Summary and Contributions: This paper analyzes the theoretical properties of using Fourier Features to replace raw coordinates as input features to a neural tangent kernel (NTK). It also empirically proves the advantages on MLPs of doing so for toy functions, as well as a few image regression tasks. ====== Update after author responses ====== Appreciate the careful responses to my concerns. I think most of them are well addressed. Also I'd encourage the authors to incorporate such discussions into the final version to bring more clarity to the future audience. I'd raise my rating from 6 to 7.

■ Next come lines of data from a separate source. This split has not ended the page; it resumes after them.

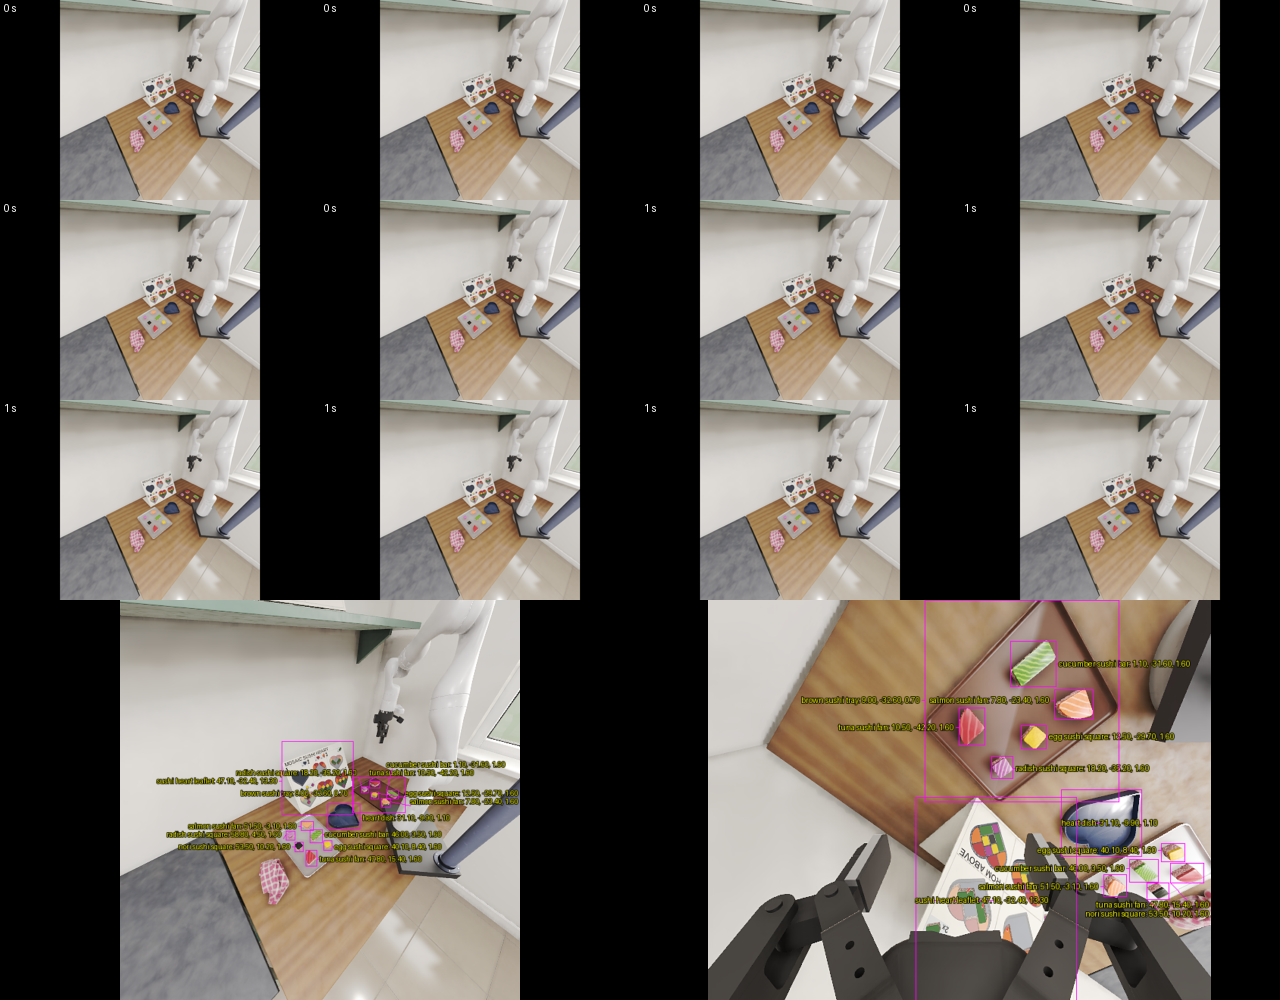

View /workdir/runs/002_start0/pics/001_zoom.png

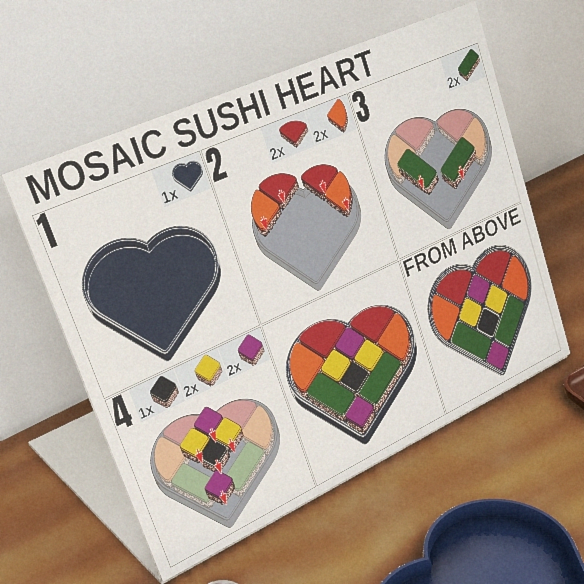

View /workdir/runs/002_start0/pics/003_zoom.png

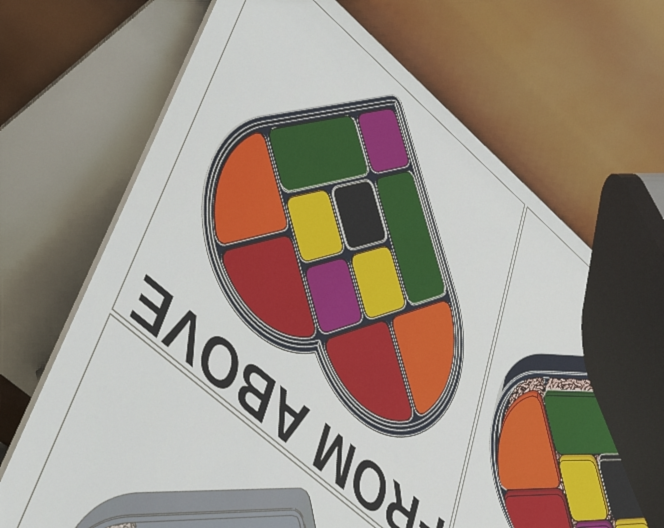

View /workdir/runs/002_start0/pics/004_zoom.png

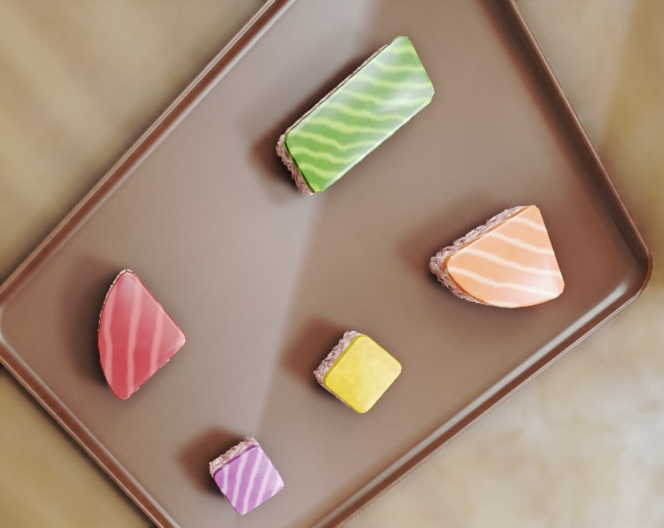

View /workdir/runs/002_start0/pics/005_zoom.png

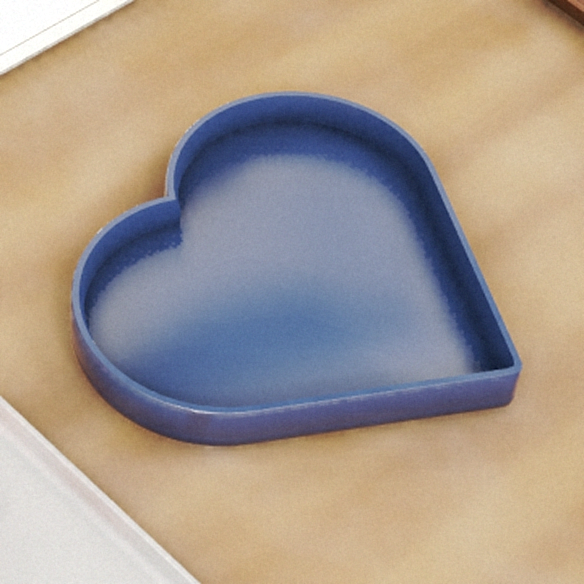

Strengths: The theoretical analysis of Fourier features on NTK seems sound, although I haven't read the equations closely. Experiments clearly show the advantage of Fourier features.
Weaknesses: 1. How Fourier features accelerate NTK convergence in the high-frequency range? Did I overlook something or it's not analyzed? This is an essential theoretical support to the merits of Fourier features. 2. The theory part is limited to the behavior on NTK. I understand analyzing Fourier features on MLPs is highly difficult, but I'm a bit worried there would be a significant gap between NTK and the actual behavior of MLPs (although they are asymptotically equivalent). 3. Examples in Section 5 are limited to 1D functions, which are a bit toyish.
Correctness: The claims seem correct, and are well supported by experiments.
Clarity: In general this paper is well written. But sections 4 and 5 could be revised to make the logical flow clearer.
Relation to Prior Work: Prior work is properly mentioned and related.
Additional Feedback: Suggest to put more visualizations, e.g. reconstructed images (could put in appendix). Failed cases are welcome.